During Cassini's very last pass over Titan in April 2017, the spacecraft was programmed to gather a very specific type of data, called altimetry, over the lake region to measure the height of different substances. Marco Mastrogiuseppe, a planetary scientist at Caltech, had already used similar data to measure the depths of some of Titan's seas, much larger bodies of liquids, and the Cassini team hoped he would be able to do the same with lakes.
Mastrogiuseppe and his colleagues did so in their new paper, identifying the bottoms of lakes more than 328 feet (100 meters) deep and establishing that their contents were dominated by liquid methane. "We realized that essentially the composition of the lakes is very, very similar to the one of the mare, of the sea," he said. "We believe that these bodies are fed by local rains and then these basins, they drain liquid."
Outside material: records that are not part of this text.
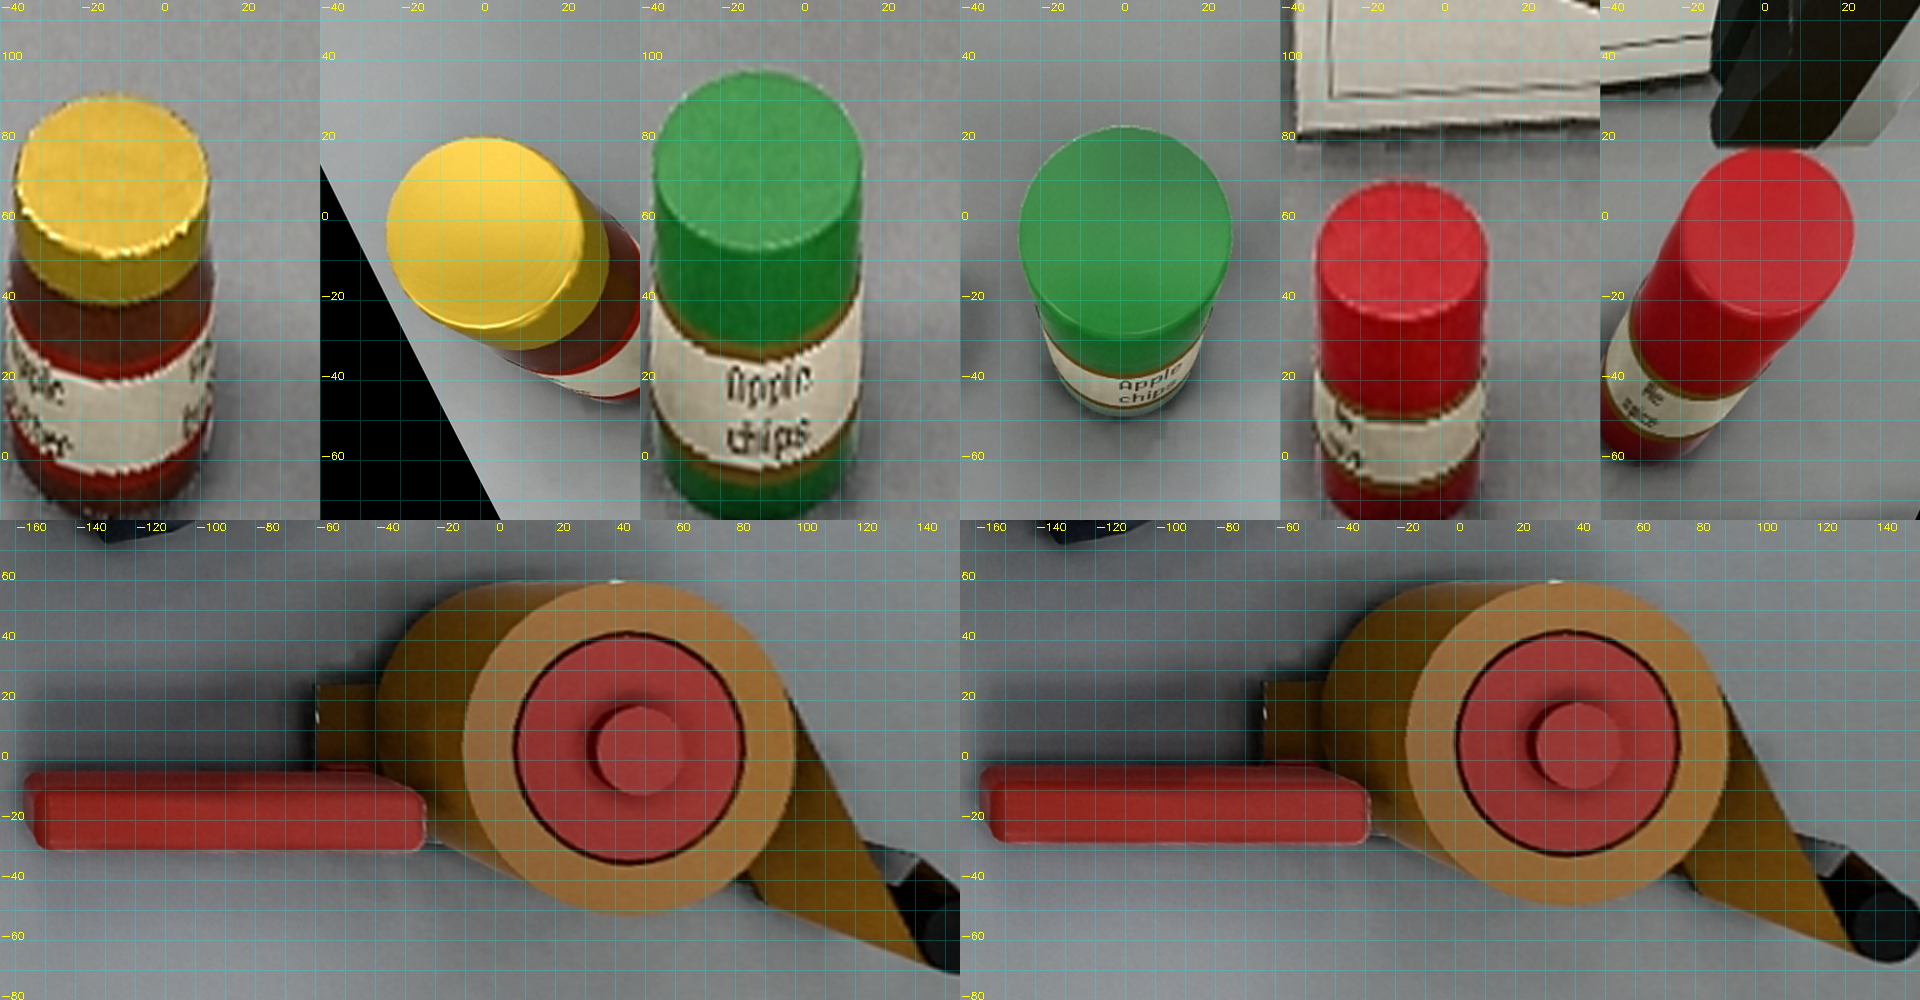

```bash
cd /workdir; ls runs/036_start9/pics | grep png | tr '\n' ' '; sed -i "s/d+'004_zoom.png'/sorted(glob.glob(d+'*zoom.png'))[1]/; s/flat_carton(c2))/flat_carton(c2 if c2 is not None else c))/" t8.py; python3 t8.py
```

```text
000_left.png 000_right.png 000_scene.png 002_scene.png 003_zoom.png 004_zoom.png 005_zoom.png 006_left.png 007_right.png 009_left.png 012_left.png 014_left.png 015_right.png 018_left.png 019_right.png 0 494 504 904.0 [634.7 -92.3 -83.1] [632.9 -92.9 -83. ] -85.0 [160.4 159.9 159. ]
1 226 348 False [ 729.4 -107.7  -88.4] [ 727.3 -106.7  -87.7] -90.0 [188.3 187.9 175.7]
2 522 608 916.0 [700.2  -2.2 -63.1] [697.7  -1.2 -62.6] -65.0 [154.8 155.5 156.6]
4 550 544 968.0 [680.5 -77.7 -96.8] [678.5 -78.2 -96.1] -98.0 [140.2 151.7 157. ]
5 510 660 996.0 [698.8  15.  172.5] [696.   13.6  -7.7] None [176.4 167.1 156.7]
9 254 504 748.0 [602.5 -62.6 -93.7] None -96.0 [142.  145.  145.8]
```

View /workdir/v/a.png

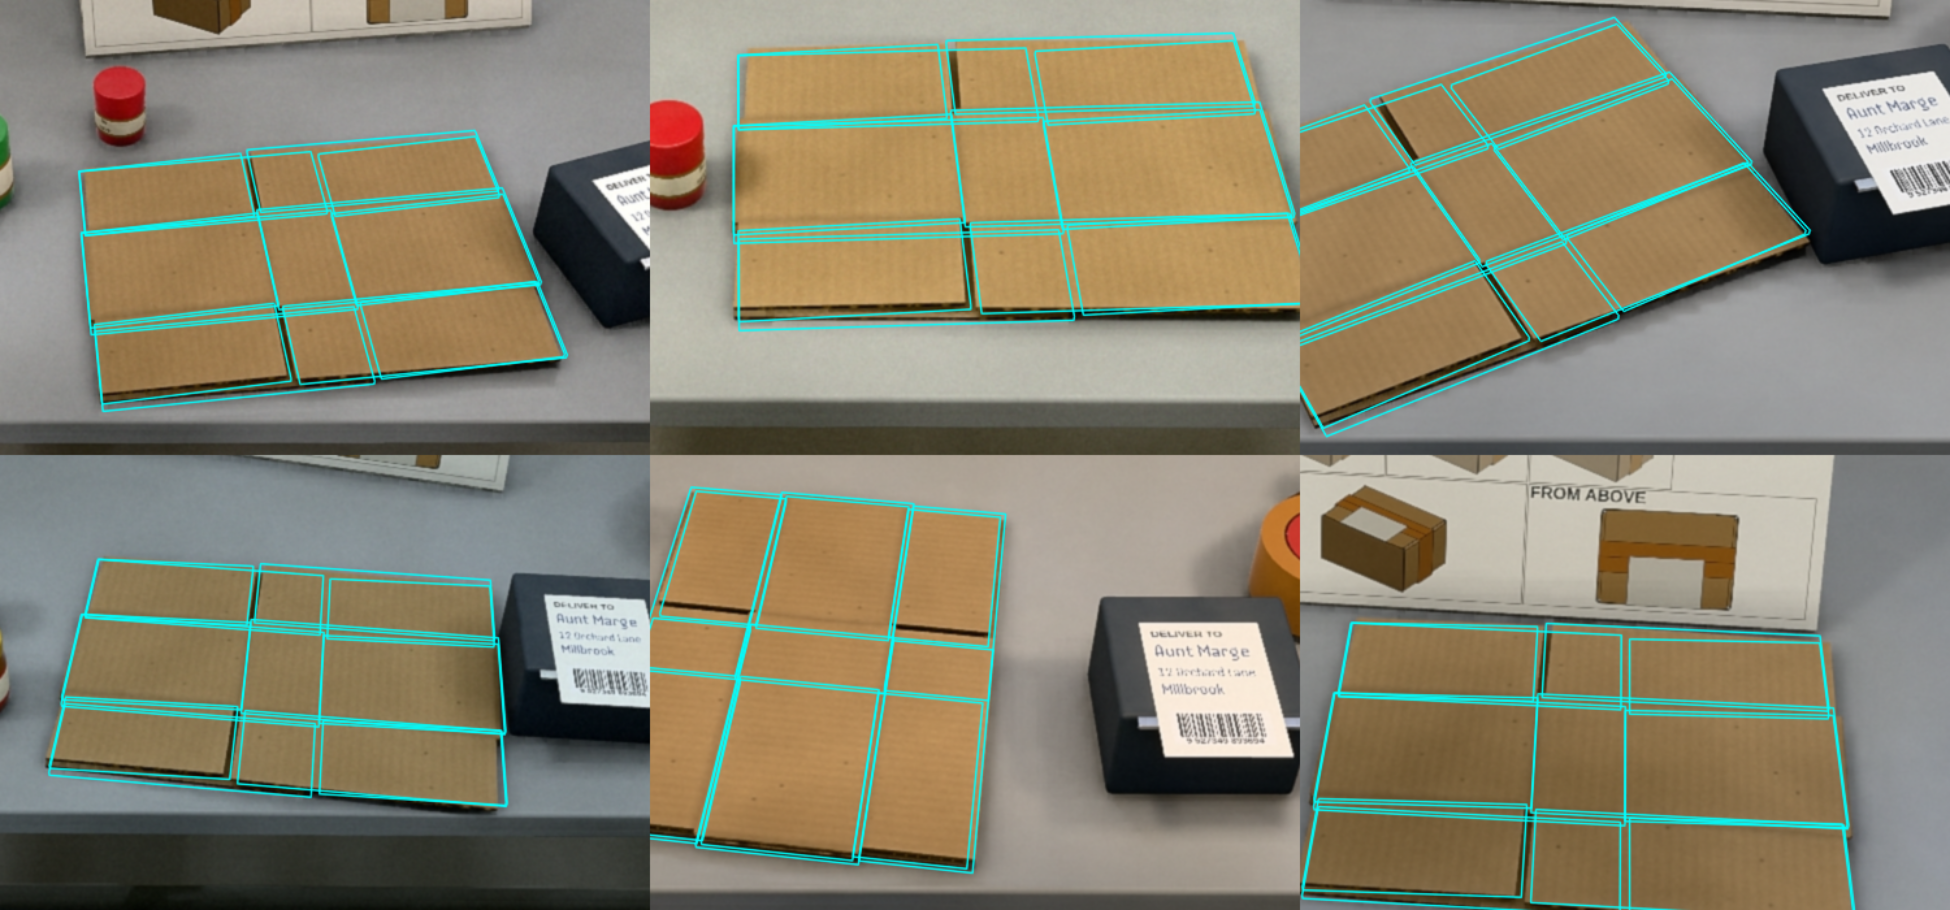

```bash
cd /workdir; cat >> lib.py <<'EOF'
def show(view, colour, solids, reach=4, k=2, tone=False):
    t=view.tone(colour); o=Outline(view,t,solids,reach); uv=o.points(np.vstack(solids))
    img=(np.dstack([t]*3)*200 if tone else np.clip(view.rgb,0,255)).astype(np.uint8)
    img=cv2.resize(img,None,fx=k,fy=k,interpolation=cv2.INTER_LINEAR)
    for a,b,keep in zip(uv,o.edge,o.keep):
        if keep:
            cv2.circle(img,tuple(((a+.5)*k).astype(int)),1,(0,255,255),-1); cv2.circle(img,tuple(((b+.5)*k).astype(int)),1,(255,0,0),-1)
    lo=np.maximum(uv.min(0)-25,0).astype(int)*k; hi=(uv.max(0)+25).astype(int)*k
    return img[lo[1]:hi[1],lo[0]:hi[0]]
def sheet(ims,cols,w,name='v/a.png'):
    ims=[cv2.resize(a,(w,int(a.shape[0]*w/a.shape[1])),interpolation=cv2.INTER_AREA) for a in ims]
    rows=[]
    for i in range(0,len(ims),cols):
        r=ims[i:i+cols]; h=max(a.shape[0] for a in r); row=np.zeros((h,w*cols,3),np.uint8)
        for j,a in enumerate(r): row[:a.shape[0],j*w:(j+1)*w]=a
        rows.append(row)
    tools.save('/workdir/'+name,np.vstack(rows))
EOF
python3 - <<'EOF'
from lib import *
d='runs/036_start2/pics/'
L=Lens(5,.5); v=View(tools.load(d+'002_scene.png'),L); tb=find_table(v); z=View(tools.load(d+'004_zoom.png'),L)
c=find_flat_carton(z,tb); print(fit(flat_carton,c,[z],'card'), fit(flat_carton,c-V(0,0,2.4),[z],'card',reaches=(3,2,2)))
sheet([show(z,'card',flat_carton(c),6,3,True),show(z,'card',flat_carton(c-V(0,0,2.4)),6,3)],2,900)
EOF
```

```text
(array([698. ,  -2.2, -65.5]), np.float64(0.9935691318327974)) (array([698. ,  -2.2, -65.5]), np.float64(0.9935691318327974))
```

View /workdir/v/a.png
That suggests that below Titan's surface, the moon may host yet another feature reminiscent of Earth: caves. On Earth, many caves are formed by water dissolving away surrounding rock types like limestone, leaving behind a type of landscape called karst, characterized by springs, aquifers, caves and sinkholes.
Researchers studying Titan's lake region think that they see similar karst-type characteristics. They also haven't spotted channels connecting all these different liquid features, which is why Mastrogiuseppe and others suspect that some of the liquid may be seeping into the surrounding terrain, much like karst systems here on Earth.
"Titan is really this world that geologically is similar to the Earth, and studying the interactions between the liquid bodies and the geology is something that we haven't really been able to do before," Lopes said. The new studies begin to make that happen by seeing those interactions playing out live on another planetary body.
Of course, it's much more difficult to study these interactions so far away, on a world that has never been the primary focus of a mission. "We've been talking about possible missions with robotic explorers that might crawl down into lava tubes and caves on the moon and Mars," Lopes said. "Could we in the future send one of these to sort of crawl down into this terrain and into caves and find out what's underneath there?"
Such a mission likely won't happen any time soon, but NASA is seriously considering a project called Dragonfly that would land a drone on the strange moon. If selected, the mission would launch in 2025 and reach Titan nine years later. And if NASA doesn't choose Dragonfly, chances are good that another mission concept will come along. "Titan's just too cool to not go back to," MacKenzie said.
Both MacKenzie's and Mastrogiuseppe's papers were published April 15 in the journal Nature Astronomy.